After a while she stopped thinking of David and the letter she had not been able to write; it seemed as if, when she tried to make it clear to herself why she did not write to him, something stopped in her mind—a cog did not catch; the thought eluded her. When this happened—as it had happened again and again in these last days; she would fall to thinking, with vague amazement, that this irremediable catastrophe was out of all proportion to its cause. It was monstrous that a crazy minute should ruin a whole life—two whole lives, hers and David's. It was as if a pebble should deflect a river from its course, and make it turn and overflow a landscape! It was incredible that so temporary a thing as an outbreak of temper should have eternal consequences. She gasped, with her face buried in her arms, at the realization—which comes to most of us poor human creatures sooner or later—that sins may be forgiven, but their results remain. As for sin—but surely that meaningless madness was not sin? "It was insanity," she said, shivering at the memory of that hour in the toll-house—that little mad hour, that brought eternity with it! She had had other crazy hours, with no such weight of consequence. Her mind went back over her engagement: her love, her happiness—and her tempers. Well, nothing had come of them. David always understood. And still further back: her careless, fiery girlhood—when the knowledge of her mother's recreancy, undermining her sense of responsibility by the condoning suggestion of heredity, had made her quick to excuse her lack of self-control.

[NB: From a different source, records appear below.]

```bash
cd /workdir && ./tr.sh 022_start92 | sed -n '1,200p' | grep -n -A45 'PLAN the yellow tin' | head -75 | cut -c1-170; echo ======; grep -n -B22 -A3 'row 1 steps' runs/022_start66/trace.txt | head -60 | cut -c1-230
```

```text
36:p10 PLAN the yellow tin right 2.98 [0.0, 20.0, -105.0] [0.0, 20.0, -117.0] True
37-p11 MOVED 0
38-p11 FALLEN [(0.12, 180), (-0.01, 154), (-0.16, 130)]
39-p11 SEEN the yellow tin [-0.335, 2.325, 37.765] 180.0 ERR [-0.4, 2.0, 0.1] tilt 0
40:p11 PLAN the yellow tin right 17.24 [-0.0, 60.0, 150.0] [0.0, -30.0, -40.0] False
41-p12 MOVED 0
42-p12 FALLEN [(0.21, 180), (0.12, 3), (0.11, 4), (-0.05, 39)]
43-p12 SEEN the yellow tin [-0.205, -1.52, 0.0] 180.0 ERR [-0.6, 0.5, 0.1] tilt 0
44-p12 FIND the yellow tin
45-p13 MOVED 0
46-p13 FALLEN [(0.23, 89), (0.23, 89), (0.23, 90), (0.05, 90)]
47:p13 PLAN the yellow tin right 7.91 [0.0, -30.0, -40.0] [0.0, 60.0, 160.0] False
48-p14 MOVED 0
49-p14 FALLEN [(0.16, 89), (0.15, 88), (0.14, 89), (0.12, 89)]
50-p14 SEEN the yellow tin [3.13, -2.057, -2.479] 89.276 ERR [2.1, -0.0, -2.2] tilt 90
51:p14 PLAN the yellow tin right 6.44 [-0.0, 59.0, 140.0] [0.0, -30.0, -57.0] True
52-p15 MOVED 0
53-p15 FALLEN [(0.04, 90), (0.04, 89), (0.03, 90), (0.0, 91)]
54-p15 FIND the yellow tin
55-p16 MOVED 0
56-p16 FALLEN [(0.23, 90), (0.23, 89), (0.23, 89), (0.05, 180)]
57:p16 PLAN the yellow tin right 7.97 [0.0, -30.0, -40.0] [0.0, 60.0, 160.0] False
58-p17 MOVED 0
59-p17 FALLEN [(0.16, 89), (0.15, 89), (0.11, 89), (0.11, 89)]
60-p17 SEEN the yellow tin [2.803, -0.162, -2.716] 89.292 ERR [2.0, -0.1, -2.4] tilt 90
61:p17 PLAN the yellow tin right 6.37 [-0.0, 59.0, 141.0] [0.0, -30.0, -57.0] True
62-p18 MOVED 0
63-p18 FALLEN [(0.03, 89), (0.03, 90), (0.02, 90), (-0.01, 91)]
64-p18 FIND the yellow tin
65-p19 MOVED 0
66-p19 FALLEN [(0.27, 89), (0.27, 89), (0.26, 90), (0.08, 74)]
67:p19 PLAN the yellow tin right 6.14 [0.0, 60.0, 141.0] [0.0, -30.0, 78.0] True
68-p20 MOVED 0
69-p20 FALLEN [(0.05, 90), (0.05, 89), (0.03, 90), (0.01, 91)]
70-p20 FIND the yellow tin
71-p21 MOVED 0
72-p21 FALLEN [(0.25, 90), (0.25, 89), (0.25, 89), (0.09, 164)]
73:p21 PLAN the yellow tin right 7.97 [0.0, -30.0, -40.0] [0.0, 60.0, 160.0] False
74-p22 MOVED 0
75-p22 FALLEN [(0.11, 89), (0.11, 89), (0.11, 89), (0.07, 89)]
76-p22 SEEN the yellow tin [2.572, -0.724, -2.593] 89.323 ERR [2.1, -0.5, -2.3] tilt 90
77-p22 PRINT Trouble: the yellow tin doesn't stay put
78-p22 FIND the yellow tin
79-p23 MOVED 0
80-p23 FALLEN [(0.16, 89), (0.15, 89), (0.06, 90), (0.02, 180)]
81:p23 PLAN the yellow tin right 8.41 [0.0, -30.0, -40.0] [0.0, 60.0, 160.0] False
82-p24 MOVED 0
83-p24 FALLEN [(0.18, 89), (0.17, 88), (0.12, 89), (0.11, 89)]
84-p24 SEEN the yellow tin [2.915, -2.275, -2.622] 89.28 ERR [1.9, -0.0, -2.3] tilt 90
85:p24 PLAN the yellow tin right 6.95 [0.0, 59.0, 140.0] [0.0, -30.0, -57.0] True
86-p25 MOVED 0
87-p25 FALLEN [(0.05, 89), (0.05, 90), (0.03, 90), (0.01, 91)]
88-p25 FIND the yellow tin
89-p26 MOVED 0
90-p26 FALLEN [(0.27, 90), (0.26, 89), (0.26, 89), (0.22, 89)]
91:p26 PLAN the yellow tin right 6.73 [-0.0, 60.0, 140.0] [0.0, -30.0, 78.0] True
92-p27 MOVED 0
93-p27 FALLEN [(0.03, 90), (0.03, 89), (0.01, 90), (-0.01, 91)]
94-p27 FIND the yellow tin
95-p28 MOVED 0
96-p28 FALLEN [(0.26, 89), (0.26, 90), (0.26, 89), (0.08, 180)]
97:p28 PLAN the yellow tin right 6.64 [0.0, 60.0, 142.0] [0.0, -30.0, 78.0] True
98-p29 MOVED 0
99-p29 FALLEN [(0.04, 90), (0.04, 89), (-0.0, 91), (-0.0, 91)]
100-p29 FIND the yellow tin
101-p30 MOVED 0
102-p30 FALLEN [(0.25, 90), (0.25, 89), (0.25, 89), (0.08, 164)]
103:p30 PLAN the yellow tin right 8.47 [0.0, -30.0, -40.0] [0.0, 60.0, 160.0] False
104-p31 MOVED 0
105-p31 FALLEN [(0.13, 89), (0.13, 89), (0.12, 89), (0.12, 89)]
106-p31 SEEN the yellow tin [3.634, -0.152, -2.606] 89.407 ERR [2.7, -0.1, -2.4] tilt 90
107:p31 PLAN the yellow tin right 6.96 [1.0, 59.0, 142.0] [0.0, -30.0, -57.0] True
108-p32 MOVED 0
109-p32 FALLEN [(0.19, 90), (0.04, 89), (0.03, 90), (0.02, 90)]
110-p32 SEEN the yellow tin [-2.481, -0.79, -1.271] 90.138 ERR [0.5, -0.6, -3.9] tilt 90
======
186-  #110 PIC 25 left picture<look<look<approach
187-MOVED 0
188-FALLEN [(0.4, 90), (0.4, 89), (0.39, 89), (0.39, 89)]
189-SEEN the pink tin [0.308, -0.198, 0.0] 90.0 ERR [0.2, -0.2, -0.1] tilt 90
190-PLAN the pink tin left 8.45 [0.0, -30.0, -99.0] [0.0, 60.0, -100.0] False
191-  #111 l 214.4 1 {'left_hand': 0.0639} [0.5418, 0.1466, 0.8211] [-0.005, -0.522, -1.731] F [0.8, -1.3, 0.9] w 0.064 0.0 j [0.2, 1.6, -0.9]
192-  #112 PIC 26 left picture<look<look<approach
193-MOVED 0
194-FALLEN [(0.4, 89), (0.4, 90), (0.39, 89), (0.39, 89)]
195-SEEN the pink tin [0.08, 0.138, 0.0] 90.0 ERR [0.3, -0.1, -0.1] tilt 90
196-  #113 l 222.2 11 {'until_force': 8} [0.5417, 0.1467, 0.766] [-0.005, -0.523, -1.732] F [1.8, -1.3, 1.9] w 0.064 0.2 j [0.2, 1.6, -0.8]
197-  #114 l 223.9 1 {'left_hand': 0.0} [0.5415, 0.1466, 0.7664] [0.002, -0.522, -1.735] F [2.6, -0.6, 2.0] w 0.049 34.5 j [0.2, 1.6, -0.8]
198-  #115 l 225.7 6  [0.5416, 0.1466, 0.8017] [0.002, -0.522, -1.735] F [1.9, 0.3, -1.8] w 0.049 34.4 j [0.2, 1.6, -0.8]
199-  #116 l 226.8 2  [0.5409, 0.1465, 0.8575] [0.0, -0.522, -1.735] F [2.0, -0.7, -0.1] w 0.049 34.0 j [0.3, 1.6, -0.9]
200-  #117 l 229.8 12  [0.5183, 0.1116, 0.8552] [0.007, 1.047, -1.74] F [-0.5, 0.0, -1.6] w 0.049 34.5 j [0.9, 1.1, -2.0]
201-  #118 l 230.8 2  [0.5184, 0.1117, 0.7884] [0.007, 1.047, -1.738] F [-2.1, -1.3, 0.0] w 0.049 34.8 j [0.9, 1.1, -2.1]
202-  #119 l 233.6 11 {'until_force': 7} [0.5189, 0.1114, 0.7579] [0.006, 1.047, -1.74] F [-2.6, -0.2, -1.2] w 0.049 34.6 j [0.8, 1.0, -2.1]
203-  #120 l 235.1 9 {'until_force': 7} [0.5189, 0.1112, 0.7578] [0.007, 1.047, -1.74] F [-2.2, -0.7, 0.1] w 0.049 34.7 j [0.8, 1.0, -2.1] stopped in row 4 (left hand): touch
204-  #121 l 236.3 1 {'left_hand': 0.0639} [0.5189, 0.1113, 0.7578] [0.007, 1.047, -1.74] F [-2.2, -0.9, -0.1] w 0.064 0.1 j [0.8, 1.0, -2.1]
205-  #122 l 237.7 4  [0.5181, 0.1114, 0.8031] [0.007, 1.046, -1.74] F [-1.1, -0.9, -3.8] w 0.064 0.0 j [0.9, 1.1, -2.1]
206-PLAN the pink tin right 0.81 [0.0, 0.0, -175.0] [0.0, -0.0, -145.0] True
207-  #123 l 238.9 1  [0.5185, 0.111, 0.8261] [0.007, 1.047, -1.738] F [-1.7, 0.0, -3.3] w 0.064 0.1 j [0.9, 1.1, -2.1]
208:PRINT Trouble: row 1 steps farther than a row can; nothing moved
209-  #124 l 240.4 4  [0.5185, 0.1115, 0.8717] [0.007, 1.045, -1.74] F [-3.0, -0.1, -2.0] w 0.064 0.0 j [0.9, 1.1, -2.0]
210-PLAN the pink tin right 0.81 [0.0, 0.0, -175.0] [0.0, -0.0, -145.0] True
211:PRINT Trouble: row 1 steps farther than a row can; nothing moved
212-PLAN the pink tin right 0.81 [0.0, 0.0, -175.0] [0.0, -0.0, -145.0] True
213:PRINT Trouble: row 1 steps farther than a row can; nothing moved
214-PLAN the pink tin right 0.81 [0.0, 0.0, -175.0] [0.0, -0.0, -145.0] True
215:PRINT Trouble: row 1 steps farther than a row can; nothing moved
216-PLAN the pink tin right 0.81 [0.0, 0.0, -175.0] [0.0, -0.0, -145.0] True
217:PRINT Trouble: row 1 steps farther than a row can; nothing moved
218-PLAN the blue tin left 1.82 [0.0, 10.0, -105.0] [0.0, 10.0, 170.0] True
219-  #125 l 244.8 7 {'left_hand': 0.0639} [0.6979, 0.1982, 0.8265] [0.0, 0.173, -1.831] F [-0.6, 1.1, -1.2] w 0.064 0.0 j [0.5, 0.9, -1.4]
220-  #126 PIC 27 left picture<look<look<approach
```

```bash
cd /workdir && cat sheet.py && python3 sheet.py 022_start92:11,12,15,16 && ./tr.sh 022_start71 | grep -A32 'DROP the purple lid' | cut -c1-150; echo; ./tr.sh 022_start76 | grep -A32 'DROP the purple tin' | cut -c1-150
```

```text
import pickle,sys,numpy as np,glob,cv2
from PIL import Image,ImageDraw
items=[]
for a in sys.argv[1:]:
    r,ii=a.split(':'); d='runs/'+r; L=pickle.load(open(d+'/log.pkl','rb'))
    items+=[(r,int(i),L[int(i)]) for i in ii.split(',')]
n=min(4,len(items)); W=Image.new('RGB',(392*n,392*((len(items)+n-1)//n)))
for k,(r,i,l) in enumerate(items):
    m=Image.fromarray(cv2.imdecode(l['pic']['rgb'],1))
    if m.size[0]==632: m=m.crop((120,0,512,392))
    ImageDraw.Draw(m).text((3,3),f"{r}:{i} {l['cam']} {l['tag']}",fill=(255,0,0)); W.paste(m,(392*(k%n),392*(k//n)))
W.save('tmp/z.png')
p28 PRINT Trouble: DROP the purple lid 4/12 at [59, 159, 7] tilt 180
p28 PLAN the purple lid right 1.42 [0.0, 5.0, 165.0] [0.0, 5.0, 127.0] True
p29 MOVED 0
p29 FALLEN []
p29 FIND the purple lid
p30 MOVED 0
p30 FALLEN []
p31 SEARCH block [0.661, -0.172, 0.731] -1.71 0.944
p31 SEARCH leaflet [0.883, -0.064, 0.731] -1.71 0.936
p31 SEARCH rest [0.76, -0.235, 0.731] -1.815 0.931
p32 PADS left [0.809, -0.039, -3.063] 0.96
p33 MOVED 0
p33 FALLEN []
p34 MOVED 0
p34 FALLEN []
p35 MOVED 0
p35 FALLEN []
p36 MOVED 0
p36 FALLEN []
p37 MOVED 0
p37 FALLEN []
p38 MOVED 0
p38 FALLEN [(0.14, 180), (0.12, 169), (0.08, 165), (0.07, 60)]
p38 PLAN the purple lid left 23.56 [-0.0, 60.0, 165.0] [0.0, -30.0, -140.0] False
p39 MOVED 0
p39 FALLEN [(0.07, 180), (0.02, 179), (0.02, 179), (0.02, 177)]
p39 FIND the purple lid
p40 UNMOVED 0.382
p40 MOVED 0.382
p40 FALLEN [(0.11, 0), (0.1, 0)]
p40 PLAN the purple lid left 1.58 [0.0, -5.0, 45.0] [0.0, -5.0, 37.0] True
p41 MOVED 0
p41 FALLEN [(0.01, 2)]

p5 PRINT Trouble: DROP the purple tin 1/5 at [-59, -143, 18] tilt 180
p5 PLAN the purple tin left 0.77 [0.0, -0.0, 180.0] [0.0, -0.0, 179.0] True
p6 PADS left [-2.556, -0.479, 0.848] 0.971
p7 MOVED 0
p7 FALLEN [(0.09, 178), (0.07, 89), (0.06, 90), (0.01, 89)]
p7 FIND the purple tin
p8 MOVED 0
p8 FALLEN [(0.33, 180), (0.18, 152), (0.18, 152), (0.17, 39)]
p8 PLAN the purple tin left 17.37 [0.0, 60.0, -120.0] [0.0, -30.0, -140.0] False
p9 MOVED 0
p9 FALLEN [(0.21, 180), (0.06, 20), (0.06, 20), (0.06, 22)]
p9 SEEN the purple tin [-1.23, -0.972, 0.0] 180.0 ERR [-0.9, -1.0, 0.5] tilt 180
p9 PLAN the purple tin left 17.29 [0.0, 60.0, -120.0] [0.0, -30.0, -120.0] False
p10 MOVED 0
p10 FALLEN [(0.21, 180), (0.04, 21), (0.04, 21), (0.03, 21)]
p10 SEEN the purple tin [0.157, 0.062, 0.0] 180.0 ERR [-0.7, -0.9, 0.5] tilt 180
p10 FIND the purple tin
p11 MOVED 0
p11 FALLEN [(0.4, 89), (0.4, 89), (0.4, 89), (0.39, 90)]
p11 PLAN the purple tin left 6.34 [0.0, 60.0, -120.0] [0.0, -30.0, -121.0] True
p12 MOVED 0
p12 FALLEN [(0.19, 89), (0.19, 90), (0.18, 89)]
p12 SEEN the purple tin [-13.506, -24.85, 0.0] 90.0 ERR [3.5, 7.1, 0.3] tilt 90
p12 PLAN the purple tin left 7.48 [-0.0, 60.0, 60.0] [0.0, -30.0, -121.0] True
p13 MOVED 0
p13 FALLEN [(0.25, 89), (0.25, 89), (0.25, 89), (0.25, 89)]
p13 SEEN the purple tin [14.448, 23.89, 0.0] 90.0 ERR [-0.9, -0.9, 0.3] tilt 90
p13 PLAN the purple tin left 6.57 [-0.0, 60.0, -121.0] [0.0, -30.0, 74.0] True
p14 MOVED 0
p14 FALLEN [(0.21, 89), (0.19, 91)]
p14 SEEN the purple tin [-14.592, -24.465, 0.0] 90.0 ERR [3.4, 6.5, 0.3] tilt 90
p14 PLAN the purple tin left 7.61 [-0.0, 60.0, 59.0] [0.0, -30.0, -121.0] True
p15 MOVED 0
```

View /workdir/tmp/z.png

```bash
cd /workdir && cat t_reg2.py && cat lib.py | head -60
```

Her girlhood had been full of those outbreaks of passion, which she "couldn't help"; they were all meaningless, and all harmless, too; at any rate they were all without results of pain to her.

Suddenly it seemed to her, as she looked across the roaring gulf that separated her from the past, that all her life had been just a sunny slope down to the edge of the gulf. All those "harmless" tempers which had had no results, had pushed her to this result!

Her poor, bright, shamed head lay so long and so still on her folded arms that one looking in upon her might have thought her dead. Perhaps, in a way, Elizabeth did die then, when her heart seemed to break with the knowledge that it is impossible to escape from yesterday. "Oh," she said, brokenly, "why didn't somebody tell me? Why didn't they stop me?" But she did not dwell upon the responsibility of other people. She forgot the easy excuse of 'heredity.' This new knowledge brought with it a vision of her own responsibility that filled her appalled mind to the exclusion of everything else. It is not the pebble that turns the current—it is the easy slope that invites it. All her life Elizabeth had been inviting this moment; and the moment, when it came, was her Day of Judgment. What she had thought of as an incredible injustice of fate in letting a mad instant turn the scales for a whole life, was merely an inevitable result of all that had preceded it. When this fierce and saving knowledge came to her, she thought of Blair. "I have spoiled my own life and David's life. I needn't spoil Blair's. He said if I left him, it would destroy him…. Perhaps if I stay, it will be my punishment. I can never be punished enough."

When Blair came home, she was standing with her forehead against the window, her dry eyes watching the dazzling white world.

Coming up behind her, he took her hand and kissed it humbly. She turned and looked at him with somber eyes.

"Poor Blair," she said.

And Blair, under his breath, said, "Thank God!"